A cúpula foi oportunidade para passar em revista a devastação causada pela Covid-19. Inequidades, injustiças, desigualdades, tragédia humana e desastre foram algumas das palavras mais ouvidas, como se as realidades que designam houvessem sido desveladas recentemente para escândalo de todos e não estivessem presentes desde tempo imemorável, cobertas por espessa camada de indiferença.
Como técnicos chamados a socorrer falhas, mau funcionamento e eventuais entupimentos, os participantes criticaram o Regulamento Sanitário Internacional, o principal algoritmo vigente para avisar que algo está errado e que são necessárias medidas específicas para consertar o problema. Queixaram-se da falta de coordenação internacional e da falta de robustez de colunas principais da arquitetura multilateral, como a Organização Mundial da Saúde (OMS), que deveria se adaptar face aos novos desafios sanitários globais. Fizeram menção à necessidade de fortalecer os sistemas nacionais de saúde e torná-los mais resilientes, essa palavra tão na moda que parece expressar o que é necessário fazer nesta terrível crise.
Também foram debatidas iniciativas conjuntas que podem contribuir para reverter as consequências desta e de outras pandemias, pois é certo que esta é uma espécie de ensaio para as outras que virão. Entre estas, a mais nova é a proposta para alcançar um tratado multilateral sobre preparação para crises sanitárias. Foram muitos os que valorizaram a importância do conceito Uma Saúde, que reúne em um feixe a saúde humana, animal e vegetal, as formas de vida que compõem a mãe Terra. Alguns propuseram a cooperação vacinal, estimulados pelo desequilíbrio obsceno no acesso ao principal instrumento de interrupção em massa da cadeia de contágio e, sonhadores, avançaram a hipótese de vacinação econômica extensiva para contribuir nos esforços de recuperação e retomada na pós-pandemia.

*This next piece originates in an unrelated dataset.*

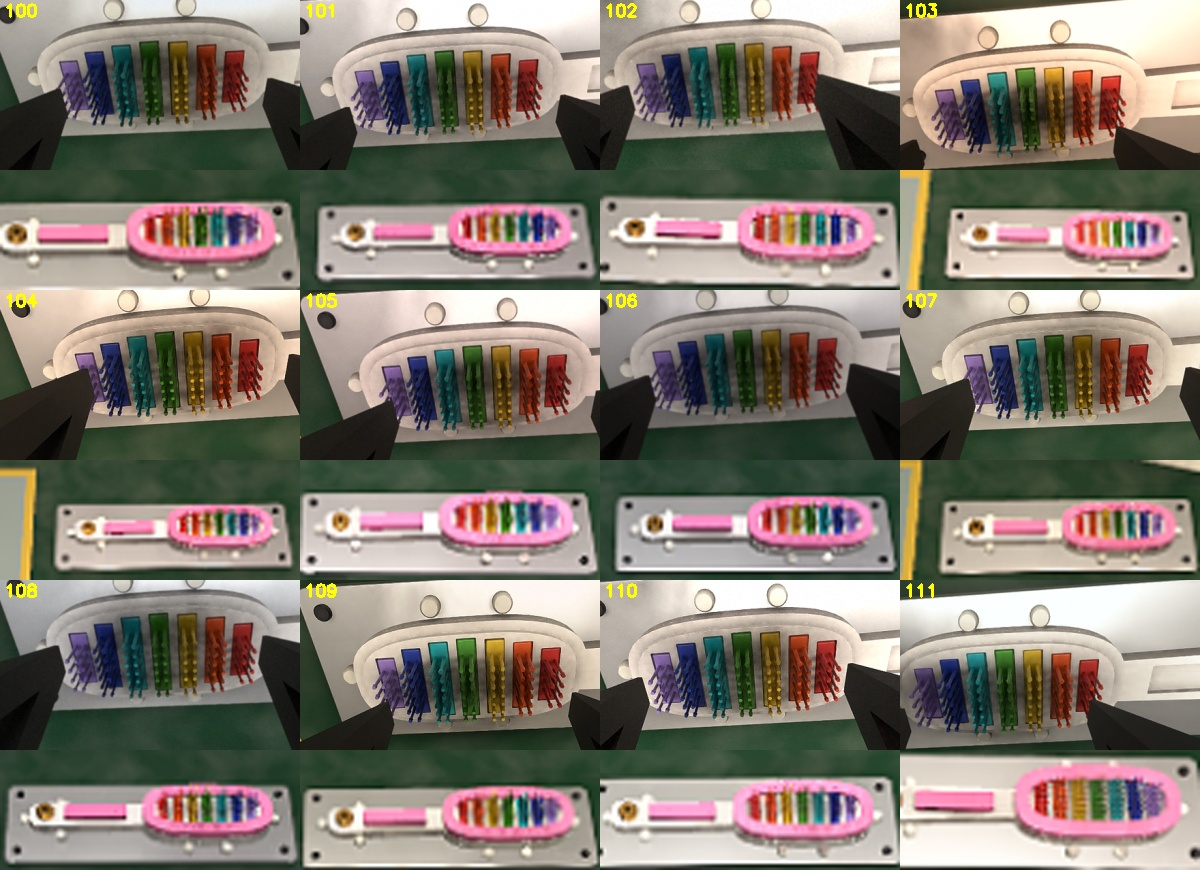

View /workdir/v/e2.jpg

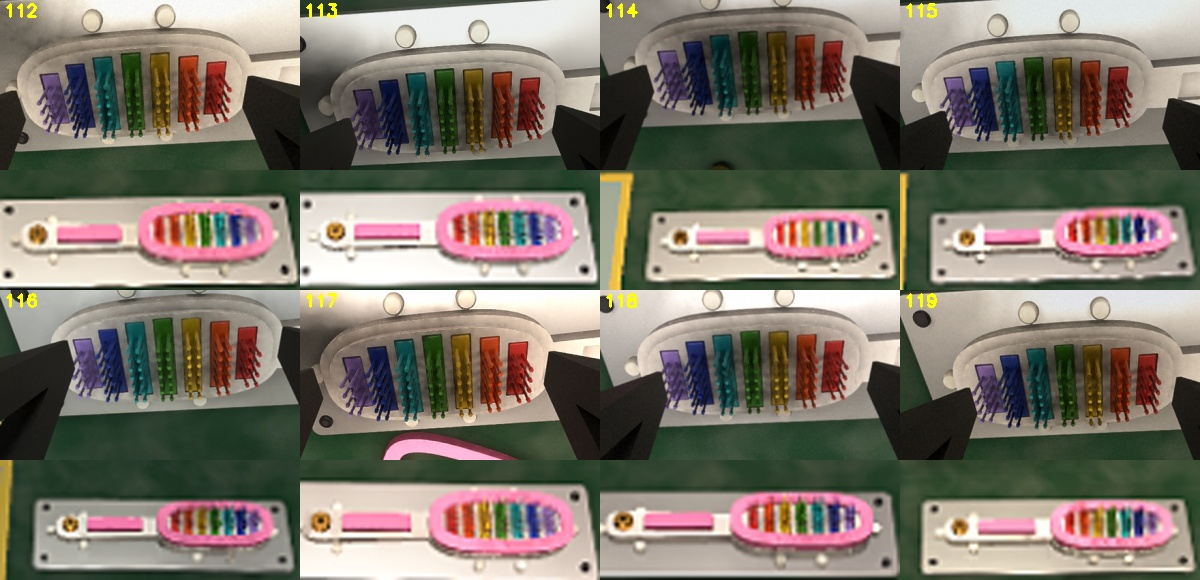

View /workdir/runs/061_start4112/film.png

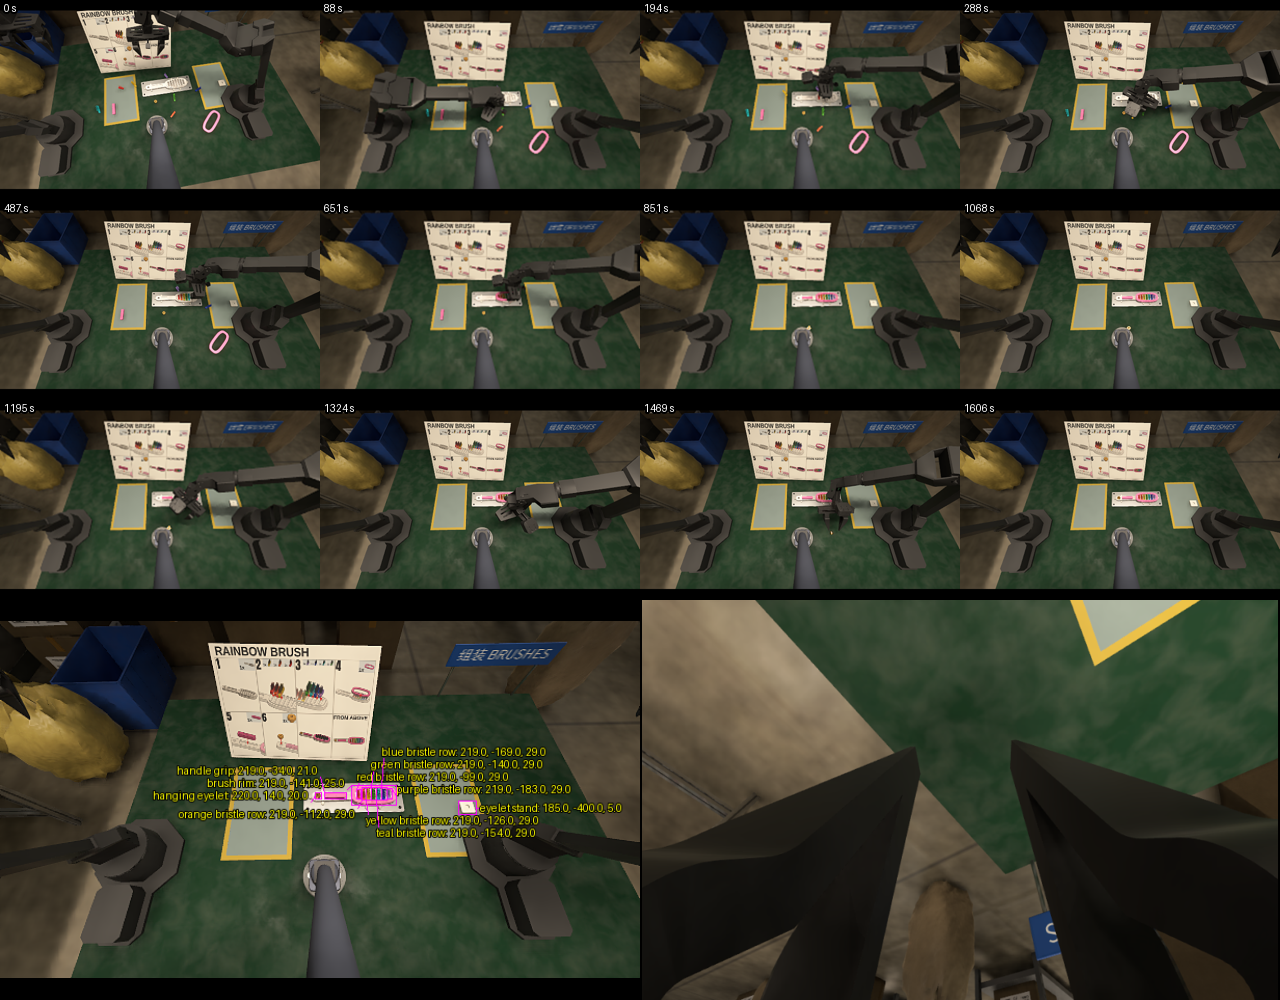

Para ter uma impressão mais precisa sobre os resultados desta 27ª Cúpula Ibero-americana é preciso voltar atrás e fixar a atenção no próprio tema que inspirou os debates: “Inovação para o desenvolvimento sustentável – Objetivo 2030: Ibero-américa frente ao desafio do coronavírus”. Inovação, Agenda 2030 e Covid-19, portanto, atravessaram o ideário das mentes dos líderes, conscientes de que a pandemia registrou significativos retrocessos na execução dos ODS e para revertê-los será preciso contar com os avanços da inovação. Há, nesse contexto, grande esperança na adoção do tratado sobre pandemias, que será, à semelhança do Regulamento Sanitário Internacional, um algoritmo para orientar o que deve ser feito em caso de crise, proteger os ODS e contribuir para a sua realização.
Em artigo recente no Foreign Affairs intitulado Por que mesmo os países bem preparados foram reprovados no teste da pandemia?1 recorda-se o mecanismo de avaliação externa conjunta (JEE, sigla em inglês) elaborado para medir o grau de preparação dos países ante uma eventual crise sanitária grave. O JEE tem a característica de um algoritmo, com 19 ramas na árvore de decisões. As 19 ramas são as competências em áreas técnicas cruciais, de que seriam exemplo a robustez dos sistemas laboratoriais e a força da capacidade técnica do pessoal de saúde. Os países fizeram o exercício proposto pelo exercício JEE após o brote epidêmico do Ebola. Segundo os autores daquele artigo, países que obtiveram excelente resultado naquele exercício, como os EUA e o Reino Unido, falharam na resposta à Covid-19. Como explicar tão pífia performance durante a pandemia? Segundo os autores, a explicação residiria na própria métrica utilizada. O JEE mede indicadores importantes para a resposta técnica de uma eventual pandemia, mas não o apoio político necessário para levar adiante as recomendações de natureza técnica e científica.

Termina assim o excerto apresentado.